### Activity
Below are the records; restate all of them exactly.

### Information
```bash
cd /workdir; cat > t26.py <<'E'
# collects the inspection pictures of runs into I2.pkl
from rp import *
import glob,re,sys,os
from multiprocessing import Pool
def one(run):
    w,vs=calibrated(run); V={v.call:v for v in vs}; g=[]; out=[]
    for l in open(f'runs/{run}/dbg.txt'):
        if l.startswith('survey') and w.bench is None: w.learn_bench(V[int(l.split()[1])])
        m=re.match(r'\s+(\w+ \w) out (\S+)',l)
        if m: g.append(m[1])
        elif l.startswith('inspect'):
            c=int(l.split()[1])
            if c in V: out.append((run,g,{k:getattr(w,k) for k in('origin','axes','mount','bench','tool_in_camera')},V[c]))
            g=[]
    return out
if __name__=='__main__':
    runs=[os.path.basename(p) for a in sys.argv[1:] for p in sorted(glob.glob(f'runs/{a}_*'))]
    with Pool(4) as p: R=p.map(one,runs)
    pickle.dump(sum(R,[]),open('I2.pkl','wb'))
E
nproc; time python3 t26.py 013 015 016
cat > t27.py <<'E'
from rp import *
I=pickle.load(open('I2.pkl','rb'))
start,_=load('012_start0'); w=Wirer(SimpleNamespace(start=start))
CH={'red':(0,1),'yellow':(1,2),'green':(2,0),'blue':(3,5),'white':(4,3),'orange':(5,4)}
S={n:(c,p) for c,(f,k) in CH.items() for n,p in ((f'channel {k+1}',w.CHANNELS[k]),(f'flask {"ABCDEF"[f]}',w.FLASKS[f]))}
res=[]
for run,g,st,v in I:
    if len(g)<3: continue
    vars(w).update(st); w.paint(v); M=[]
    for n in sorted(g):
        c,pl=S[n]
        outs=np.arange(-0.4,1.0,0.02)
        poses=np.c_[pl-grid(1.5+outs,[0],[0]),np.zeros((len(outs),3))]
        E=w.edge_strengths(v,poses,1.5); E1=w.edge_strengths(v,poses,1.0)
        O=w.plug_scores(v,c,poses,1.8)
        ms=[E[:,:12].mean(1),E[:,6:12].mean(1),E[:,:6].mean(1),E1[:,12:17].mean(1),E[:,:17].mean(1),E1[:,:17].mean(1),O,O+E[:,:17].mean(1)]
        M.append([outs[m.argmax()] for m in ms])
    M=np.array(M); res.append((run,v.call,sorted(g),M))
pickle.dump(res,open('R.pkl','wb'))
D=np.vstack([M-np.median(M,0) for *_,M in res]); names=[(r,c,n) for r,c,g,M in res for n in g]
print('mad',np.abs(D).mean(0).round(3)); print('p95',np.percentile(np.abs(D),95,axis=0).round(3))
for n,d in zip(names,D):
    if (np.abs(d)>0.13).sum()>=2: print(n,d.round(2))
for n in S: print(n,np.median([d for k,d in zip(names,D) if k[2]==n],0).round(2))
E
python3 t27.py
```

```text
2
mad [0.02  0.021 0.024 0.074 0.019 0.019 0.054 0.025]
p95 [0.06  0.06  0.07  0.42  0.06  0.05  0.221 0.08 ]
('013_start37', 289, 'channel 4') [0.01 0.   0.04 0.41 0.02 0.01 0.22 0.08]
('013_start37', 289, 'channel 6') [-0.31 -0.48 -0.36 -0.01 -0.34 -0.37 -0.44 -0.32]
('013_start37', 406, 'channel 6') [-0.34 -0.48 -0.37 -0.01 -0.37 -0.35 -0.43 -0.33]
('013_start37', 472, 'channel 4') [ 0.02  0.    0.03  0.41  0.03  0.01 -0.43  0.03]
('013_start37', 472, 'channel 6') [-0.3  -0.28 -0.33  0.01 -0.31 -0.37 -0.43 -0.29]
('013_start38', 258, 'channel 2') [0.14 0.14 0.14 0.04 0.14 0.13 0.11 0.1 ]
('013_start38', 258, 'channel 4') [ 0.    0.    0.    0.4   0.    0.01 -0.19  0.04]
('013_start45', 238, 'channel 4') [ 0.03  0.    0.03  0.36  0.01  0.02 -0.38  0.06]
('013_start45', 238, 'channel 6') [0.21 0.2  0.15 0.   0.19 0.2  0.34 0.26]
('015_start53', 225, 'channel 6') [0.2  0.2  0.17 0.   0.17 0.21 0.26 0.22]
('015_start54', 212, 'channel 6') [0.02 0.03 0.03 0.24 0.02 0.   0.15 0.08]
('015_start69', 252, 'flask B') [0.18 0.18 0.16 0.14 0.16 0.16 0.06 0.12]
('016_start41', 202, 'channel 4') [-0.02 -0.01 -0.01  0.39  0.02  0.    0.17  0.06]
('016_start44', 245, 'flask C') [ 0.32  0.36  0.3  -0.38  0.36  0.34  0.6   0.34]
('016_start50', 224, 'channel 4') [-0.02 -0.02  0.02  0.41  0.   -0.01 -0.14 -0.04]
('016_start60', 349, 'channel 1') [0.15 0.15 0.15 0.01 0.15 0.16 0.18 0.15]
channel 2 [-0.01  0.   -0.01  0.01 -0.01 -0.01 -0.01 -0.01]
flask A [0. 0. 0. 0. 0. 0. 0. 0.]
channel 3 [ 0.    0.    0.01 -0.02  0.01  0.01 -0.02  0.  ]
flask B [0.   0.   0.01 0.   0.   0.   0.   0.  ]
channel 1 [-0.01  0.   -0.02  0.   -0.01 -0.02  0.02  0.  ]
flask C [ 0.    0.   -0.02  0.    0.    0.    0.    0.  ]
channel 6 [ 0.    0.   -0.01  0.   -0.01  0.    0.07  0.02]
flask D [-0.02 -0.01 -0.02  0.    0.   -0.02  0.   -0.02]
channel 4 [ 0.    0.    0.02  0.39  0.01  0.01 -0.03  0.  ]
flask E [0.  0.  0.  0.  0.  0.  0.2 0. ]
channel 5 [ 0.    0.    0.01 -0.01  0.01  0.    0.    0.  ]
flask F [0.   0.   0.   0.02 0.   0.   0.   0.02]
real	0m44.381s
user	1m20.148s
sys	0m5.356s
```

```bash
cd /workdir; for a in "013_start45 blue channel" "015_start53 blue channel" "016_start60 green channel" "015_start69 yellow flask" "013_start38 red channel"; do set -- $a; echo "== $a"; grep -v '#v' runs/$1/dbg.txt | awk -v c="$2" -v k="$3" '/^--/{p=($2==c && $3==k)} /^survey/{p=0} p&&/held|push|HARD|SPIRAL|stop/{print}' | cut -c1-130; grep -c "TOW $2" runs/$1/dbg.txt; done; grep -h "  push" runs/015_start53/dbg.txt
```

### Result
```bash
cd /workdir; cat > t26.py <<'E'
# collects the inspection pictures of runs into I2.pkl
from rp import *
import glob,re,sys,os
from multiprocessing import Pool
def one(run):
    w,vs=calibrated(run); V={v.call:v for v in vs}; g=[]; out=[]
    for l in open(f'runs/{run}/dbg.txt'):
        if l.startswith('survey') and w.bench is None: w.learn_bench(V[int(l.split()[1])])
        m=re.match(r'\s+(\w+ \w) out (\S+)',l)
        if m: g.append(m[1])
        elif l.startswith('inspect'):
            c=int(l.split()[1])
            if c in V: out.append((run,g,{k:getattr(w,k) for k in('origin','axes','mount','bench','tool_in_camera')},V[c]))
            g=[]
    return out
if __name__=='__main__':
    runs=[os.path.basename(p) for a in sys.argv[1:] for p in sorted(glob.glob(f'runs/{a}_*'))]
    with Pool(4) as p: R=p.map(one,runs)
    pickle.dump(sum(R,[]),open('I2.pkl','wb'))
E
nproc; time python3 t26.py 013 015 016
cat > t27.py <<'E'
from rp import *
I=pickle.load(open('I2.pkl','rb'))
start,_=load('012_start0'); w=Wirer(SimpleNamespace(start=start))
CH={'red':(0,1),'yellow':(1,2),'green':(2,0),'blue':(3,5),'white':(4,3),'orange':(5,4)}
S={n:(c,p) for c,(f,k) in CH.items() for n,p in ((f'channel {k+1}',w.CHANNELS[k]),(f'flask {"ABCDEF"[f]}',w.FLASKS[f]))}
res=[]
for run,g,st,v in I:
    if len(g)<3: continue
    vars(w).update(st); w.paint(v); M=[]
    for n in sorted(g):
        c,pl=S[n]
        outs=np.arange(-0.4,1.0,0.02)
        poses=np.c_[pl-grid(1.5+outs,[0],[0]),np.zeros((len(outs),3))]
        E=w.edge_strengths(v,poses,1.5); E1=w.edge_strengths(v,poses,1.0)
        O=w.plug_scores(v,c,poses,1.8)
        ms=[E[:,:12].mean(1),E[:,6:12].mean(1),E[:,:6].mean(1),E1[:,12:17].mean(1),E[:,:17].mean(1),E1[:,:17].mean(1),O,O+E[:,:17].mean(1)]
        M.append([outs[m.argmax()] for m in ms])
    M=np.array(M); res.append((run,v.call,sorted(g),M))
pickle.dump(res,open('R.pkl','wb'))
D=np.vstack([M-np.median(M,0) for *_,M in res]); names=[(r,c,n) for r,c,g,M in res for n in g]
print('mad',np.abs(D).mean(0).round(3)); print('p95',np.percentile(np.abs(D),95,axis=0).round(3))
for n,d in zip(names,D):
    if (np.abs(d)>0.13).sum()>=2: print(n,d.round(2))
for n in S: print(n,np.median([d for k,d in zip(names,D) if k[2]==n],0).round(2))
E
python3 t27.py
```

```text
2
mad [0.02  0.021 0.024 0.074 0.019 0.019 0.054 0.025]
p95 [0.06  0.06  0.07  0.42  0.06  0.05  0.221 0.08 ]
('013_start37', 289, 'channel 4') [0.01 0.   0.04 0.41 0.02 0.01 0.22 0.08]
('013_start37', 289, 'channel 6') [-0.31 -0.48 -0.36 -0.01 -0.34 -0.37 -0.44 -0.32]
('013_start37', 406, 'channel 6') [-0.34 -0.48 -0.37 -0.01 -0.37 -0.35 -0.43 -0.33]
('013_start37', 472, 'channel 4') [ 0.02  0.    0.03  0.41  0.03  0.01 -0.43  0.03]
('013_start37', 472, 'channel 6') [-0.3  -0.28 -0.33  0.01 -0.31 -0.37 -0.43 -0.29]
('013_start38', 258, 'channel 2') [0.14 0.14 0.14 0.04 0.14 0.13 0.11 0.1 ]
('013_start38', 258, 'channel 4') [ 0.    0.    0.    0.4   0.    0.01 -0.19  0.04]
('013_start45', 238, 'channel 4') [ 0.03  0.    0.03  0.36  0.01  0.02 -0.38  0.06]
('013_start45', 238, 'channel 6') [0.21 0.2  0.15 0.   0.19 0.2  0.34 0.26]
('015_start53', 225, 'channel 6') [0.2  0.2  0.17 0.   0.17 0.21 0.26 0.22]
('015_start54', 212, 'channel 6') [0.02 0.03 0.03 0.24 0.02 0.   0.15 0.08]
('015_start69', 252, 'flask B') [0.18 0.18 0.16 0.14 0.16 0.16 0.06 0.12]
('016_start41', 202, 'channel 4') [-0.02 -0.01 -0.01  0.39  0.02  0.    0.17  0.06]
('016_start44', 245, 'flask C') [ 0.32  0.36  0.3  -0.38  0.36  0.34  0.6   0.34]
('016_start50', 224, 'channel 4') [-0.02 -0.02  0.02  0.41  0.   -0.01 -0.14 -0.04]
('016_start60', 349, 'channel 1') [0.15 0.15 0.15 0.01 0.15 0.16 0.18 0.15]
channel 2 [-0.01  0.   -0.01  0.01 -0.01 -0.01 -0.01 -0.01]
flask A [0. 0. 0. 0. 0. 0. 0. 0.]
channel 3 [ 0.    0.    0.01 -0.02  0.01  0.01 -0.02  0.  ]
flask B [0.   0.   0.01 0.   0.   0.   0.   0.  ]
channel 1 [-0.01  0.   -0.02  0.   -0.01 -0.02  0.02  0.  ]
flask C [ 0.    0.   -0.02  0.    0.    0.    0.    0.  ]
channel 6 [ 0.    0.   -0.01  0.   -0.01  0.    0.07  0.02]
flask D [-0.02 -0.01 -0.02  0.    0.   -0.02  0.   -0.02]
channel 4 [ 0.    0.    0.02  0.39  0.01  0.01 -0.03  0.  ]
flask E [0.  0.  0.  0.  0.  0.  0.2 0. ]
channel 5 [ 0.    0.    0.01 -0.01  0.01  0.    0.    0.  ]
flask F [0.   0.   0.   0.02 0.   0.   0.   0.02]
real	0m44.381s
user	1m20.148s
sys	0m5.356s
```

```bash
cd /workdir; for a in "013_start45 blue channel" "015_start53 blue channel" "016_start60 green channel" "015_start69 yellow flask" "013_start38 red channel"; do set -- $a; echo "== $a"; grep -v '#v' runs/$1/dbg.txt | awk -v c="$2" -v k="$3" '/^--/{p=($2==c && $3==k)} /^survey/{p=0} p&&/held|push|HARD|SPIRAL|stop/{print}' | cut -c1-130; grep -c "TOW $2" runs/$1/dbg.txt; done; grep -h "  push" runs/015_start53/dbg.txt
```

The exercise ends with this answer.